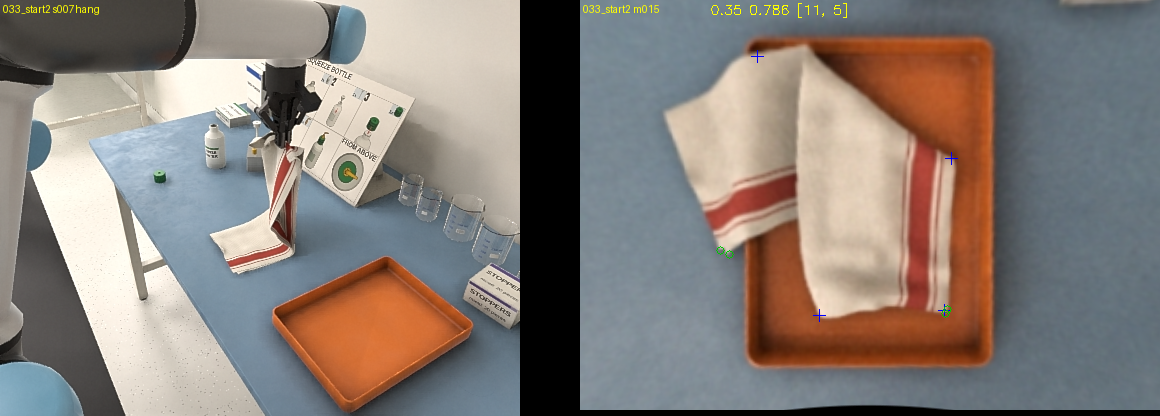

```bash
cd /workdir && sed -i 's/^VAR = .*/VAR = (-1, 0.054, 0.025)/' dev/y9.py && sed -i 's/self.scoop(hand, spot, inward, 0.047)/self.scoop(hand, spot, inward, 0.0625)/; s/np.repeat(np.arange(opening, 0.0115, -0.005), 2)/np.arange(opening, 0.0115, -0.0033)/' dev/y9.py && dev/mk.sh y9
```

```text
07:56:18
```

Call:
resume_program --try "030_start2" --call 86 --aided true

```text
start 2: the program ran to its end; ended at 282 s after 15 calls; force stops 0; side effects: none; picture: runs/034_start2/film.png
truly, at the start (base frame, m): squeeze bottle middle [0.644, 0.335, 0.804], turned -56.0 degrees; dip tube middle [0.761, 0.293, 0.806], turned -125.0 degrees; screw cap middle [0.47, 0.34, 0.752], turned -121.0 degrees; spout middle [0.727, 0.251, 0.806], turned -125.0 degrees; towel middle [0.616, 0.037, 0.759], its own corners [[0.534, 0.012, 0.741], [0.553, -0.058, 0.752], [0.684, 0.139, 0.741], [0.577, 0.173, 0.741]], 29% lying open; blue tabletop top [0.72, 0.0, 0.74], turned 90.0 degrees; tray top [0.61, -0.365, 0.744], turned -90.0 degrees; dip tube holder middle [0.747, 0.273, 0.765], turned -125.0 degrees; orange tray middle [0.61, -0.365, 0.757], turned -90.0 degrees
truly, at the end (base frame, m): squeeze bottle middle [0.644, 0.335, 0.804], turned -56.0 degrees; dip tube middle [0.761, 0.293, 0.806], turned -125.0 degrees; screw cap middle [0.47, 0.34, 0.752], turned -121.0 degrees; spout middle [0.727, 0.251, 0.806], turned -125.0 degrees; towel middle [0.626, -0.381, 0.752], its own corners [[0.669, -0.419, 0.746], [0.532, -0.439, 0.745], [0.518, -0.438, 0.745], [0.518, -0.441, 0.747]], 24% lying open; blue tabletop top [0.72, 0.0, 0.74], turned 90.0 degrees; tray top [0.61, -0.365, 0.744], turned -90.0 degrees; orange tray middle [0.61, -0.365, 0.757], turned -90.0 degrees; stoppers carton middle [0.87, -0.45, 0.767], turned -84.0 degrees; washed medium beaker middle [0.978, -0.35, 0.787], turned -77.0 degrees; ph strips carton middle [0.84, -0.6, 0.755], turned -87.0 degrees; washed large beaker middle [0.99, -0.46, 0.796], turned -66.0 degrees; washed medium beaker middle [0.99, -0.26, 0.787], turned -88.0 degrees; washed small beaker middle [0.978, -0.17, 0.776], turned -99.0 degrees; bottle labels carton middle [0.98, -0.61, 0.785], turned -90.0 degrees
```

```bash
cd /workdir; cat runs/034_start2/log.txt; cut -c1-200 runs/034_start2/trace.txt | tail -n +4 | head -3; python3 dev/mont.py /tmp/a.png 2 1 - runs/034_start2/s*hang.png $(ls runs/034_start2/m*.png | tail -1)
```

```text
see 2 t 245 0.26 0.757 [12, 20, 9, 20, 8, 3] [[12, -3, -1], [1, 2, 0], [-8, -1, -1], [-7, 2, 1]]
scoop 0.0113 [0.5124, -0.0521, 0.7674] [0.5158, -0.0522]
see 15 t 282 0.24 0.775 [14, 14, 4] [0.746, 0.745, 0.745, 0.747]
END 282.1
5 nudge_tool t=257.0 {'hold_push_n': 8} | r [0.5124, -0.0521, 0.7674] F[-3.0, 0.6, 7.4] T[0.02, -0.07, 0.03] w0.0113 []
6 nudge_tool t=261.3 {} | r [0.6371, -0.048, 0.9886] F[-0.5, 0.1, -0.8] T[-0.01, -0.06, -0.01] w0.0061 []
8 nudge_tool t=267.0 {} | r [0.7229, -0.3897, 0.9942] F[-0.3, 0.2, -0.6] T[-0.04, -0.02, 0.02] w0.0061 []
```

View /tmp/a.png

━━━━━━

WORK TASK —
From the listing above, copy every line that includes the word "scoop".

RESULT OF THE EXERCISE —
cd /workdir && sed -i 's/^VAR = .*/VAR = (-1, 0.054, 0.025)/' dev/y9.py && sed -i 's/self.scoop(hand, spot, inward, 0.047)/self.scoop(hand, spot, inward, 0.0625)/; s/np.repeat(np.arange(opening, 0.0115, -0.005), 2)/np.arange(opening, 0.0115, -0.0033)/' dev/y9.py && dev/mk.sh y9
scoop 0.0113 [0.5124, -0.0521, 0.7674] [0.5158, -0.0522]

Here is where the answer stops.